I've learned a lot in the last week. I had no clue that I could begin learning a language, particularly a non-Germanic or tonal language so quickly (thankfully this one is closely related to Thai, which I had studied in the past). Yet I have found myself in those wonderful moments in which 25 or so "teachers" sat around me pointing to objects, telling me their names, correcting my tones, and repeating questions multiple times until I learned how to answer them correctly. I felt like a real linguist, trying to quickly scribble things down in IPA (International Phonetic Alphabet) until eventually the Shan alphabet began to unfold itself into consonants, vowels, and tones to me that actually made sense and which I could read. Don't get me wrong, I can only utter the most basic phrases, but this last week caused me to learn more and quicker than I ever imagined. In this regard, I give all the credit to my teachers, the young female community health worker and medic students at the clinic, who took me under their wing. These girls, valuing education highly, know how to study, and they know how to guide studying. They will go hours with me, without pause, studying, reviewing, laughing, and studying more. We've now entered the stage, where they will allow me to play games with them as part of my learning, but they never ease up on their intensity regarding my own learning of the Shan language.

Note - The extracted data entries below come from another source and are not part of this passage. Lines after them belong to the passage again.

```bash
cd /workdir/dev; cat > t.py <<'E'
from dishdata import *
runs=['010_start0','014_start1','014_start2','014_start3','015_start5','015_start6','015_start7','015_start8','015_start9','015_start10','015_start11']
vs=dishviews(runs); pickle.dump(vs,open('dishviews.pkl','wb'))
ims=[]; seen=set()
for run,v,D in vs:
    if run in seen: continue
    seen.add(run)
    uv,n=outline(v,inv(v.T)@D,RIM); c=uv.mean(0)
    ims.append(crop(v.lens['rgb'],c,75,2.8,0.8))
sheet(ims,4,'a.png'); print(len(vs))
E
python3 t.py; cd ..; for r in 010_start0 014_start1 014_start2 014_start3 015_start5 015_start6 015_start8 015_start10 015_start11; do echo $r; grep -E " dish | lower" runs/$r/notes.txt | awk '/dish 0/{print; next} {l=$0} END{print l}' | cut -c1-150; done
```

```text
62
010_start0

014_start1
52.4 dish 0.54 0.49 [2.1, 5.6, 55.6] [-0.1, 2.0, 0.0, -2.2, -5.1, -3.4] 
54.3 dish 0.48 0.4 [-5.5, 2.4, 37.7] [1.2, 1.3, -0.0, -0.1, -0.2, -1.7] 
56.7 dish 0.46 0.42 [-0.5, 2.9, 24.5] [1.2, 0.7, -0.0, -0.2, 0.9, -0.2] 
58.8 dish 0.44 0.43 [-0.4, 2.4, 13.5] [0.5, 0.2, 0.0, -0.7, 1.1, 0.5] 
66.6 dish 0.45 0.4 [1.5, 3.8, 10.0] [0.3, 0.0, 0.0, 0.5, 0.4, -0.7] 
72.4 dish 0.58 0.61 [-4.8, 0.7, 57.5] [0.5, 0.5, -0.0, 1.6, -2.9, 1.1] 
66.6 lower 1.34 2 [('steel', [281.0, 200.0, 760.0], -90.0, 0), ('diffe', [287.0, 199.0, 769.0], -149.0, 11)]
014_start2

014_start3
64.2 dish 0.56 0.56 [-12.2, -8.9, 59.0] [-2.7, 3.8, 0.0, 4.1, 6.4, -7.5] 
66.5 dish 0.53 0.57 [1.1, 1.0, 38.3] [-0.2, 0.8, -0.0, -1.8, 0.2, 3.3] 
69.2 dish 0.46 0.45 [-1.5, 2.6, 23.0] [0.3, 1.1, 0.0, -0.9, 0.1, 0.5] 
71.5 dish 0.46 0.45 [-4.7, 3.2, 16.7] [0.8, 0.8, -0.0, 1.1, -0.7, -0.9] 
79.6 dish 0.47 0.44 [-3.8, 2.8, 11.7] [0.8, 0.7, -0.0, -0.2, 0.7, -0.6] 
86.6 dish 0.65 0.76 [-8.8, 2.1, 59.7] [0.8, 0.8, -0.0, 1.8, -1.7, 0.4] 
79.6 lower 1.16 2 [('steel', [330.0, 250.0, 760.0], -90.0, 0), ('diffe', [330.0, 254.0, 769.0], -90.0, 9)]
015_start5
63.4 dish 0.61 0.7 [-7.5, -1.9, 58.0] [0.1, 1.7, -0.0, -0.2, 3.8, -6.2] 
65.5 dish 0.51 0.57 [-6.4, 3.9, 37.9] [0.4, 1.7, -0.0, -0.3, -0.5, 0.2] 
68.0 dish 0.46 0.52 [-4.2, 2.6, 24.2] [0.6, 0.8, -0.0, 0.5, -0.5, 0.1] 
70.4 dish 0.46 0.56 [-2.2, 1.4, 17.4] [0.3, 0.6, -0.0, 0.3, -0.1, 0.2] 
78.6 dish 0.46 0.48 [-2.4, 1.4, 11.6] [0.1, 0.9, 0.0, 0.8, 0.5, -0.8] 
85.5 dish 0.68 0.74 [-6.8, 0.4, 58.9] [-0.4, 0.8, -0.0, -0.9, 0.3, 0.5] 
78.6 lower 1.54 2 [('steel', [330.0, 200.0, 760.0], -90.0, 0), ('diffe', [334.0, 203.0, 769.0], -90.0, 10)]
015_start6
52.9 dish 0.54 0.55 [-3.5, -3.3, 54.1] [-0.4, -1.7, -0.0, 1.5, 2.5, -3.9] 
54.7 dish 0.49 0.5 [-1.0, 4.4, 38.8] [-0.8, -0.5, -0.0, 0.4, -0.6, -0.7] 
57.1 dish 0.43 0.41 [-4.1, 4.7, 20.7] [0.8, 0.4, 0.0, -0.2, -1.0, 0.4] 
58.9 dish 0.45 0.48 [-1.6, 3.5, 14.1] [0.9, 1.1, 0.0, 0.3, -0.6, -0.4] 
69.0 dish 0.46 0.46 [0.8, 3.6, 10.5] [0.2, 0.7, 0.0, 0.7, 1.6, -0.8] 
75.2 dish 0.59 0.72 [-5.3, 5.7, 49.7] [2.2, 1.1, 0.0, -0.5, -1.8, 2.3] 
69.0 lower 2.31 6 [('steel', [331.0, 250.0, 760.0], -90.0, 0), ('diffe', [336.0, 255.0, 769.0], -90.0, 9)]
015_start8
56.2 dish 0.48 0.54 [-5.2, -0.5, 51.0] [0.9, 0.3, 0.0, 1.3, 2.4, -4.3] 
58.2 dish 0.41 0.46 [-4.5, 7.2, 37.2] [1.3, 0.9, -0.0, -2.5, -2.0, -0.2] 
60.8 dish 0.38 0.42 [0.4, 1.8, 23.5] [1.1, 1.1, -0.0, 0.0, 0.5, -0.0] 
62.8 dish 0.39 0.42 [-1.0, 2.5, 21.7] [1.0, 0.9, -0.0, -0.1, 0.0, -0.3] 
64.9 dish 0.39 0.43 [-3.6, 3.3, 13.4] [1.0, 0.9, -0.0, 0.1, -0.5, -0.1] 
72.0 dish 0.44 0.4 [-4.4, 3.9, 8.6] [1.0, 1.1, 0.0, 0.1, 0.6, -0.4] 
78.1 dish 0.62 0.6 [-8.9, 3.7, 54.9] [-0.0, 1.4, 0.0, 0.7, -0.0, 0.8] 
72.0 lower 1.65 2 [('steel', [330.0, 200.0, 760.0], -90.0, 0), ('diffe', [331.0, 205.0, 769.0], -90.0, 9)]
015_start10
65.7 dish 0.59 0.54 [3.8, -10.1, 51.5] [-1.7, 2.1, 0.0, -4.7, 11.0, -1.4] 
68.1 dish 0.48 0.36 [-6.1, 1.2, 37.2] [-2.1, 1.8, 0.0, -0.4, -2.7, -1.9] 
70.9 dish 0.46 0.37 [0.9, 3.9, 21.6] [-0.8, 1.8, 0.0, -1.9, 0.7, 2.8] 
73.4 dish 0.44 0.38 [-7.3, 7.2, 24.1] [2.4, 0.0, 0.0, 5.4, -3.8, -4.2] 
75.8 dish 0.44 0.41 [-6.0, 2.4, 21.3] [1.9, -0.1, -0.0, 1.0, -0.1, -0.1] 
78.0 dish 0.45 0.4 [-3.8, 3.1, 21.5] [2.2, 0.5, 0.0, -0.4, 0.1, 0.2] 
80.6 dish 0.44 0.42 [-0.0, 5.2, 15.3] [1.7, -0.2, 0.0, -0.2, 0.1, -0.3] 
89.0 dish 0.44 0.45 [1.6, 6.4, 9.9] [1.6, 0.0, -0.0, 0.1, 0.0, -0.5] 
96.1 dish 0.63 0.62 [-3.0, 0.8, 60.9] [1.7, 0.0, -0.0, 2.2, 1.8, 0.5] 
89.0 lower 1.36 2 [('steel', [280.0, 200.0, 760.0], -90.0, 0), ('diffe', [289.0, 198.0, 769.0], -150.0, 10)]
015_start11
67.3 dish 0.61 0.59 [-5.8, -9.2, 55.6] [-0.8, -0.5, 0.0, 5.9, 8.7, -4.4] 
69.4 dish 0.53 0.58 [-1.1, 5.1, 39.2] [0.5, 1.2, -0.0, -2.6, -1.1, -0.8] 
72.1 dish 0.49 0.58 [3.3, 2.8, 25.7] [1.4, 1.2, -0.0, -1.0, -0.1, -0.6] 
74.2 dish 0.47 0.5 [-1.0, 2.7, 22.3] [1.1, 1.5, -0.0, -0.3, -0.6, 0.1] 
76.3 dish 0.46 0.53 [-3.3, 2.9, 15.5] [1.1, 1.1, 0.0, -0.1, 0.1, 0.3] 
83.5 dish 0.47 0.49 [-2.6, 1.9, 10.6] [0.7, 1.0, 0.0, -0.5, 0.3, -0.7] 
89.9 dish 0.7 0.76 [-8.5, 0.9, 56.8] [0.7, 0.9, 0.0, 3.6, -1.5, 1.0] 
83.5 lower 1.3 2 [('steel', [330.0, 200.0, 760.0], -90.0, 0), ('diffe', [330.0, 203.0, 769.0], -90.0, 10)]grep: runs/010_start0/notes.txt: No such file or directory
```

I cannot even begin to express my gratitude enough for these girls (most of them between the ages of 16 and 21). They look out for me, and because of them, I am learning to express myself in their language.

One particular lesson stands out to me however. I had previously learned the word "afraid," and they just taught me the words "return" and "village." I took a risk and attempted to ask them if they were afraid to return to their villages. I must have succeeded, because, without any hesitation, all four girls sitting around me nodded their heads. Then one girl (my closest friend of these girls) went a bit further and told me in Shan (and lots of hand motions) that she's not afraid if the Burmese military never knows she was here, but if they find out, they will shoot her. I asked them then if the military had ever attacked their villages, she drew a map and pointed to one dot which she told me was her village. She drew a line and wrote "3 miles" over it and connected it to another dot, which was another village. She then said that her village had not been attacked, but this other one had.

Every one of these girls intends to take their medical training back to their villages. I'm selfish and wish they were a little less brave so I would fear for my friends a little less.